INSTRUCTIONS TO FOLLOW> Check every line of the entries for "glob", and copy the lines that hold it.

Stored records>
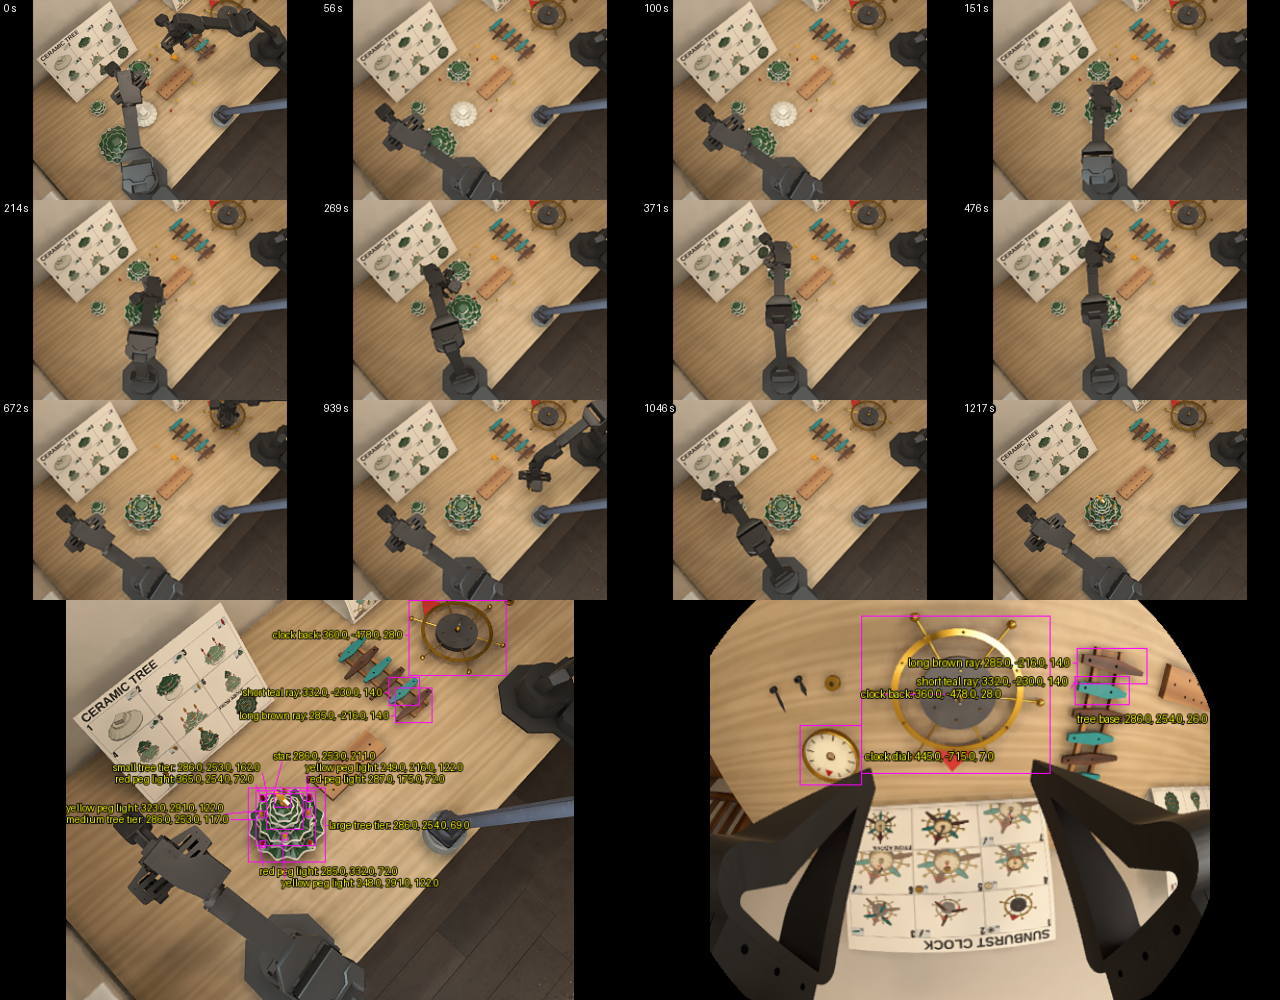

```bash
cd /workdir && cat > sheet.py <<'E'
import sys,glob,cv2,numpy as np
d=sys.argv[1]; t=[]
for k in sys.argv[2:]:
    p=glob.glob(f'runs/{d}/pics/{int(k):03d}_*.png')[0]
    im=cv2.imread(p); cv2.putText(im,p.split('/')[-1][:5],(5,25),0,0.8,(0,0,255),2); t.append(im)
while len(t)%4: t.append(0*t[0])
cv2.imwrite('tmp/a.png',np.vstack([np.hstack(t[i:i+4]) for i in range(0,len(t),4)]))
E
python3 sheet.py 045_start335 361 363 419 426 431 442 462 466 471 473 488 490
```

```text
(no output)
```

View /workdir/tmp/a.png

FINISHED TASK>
import sys,glob,cv2,numpy as np
    p=glob.glob(f'runs/{d}/pics/{int(k):03d}_*.png')[0]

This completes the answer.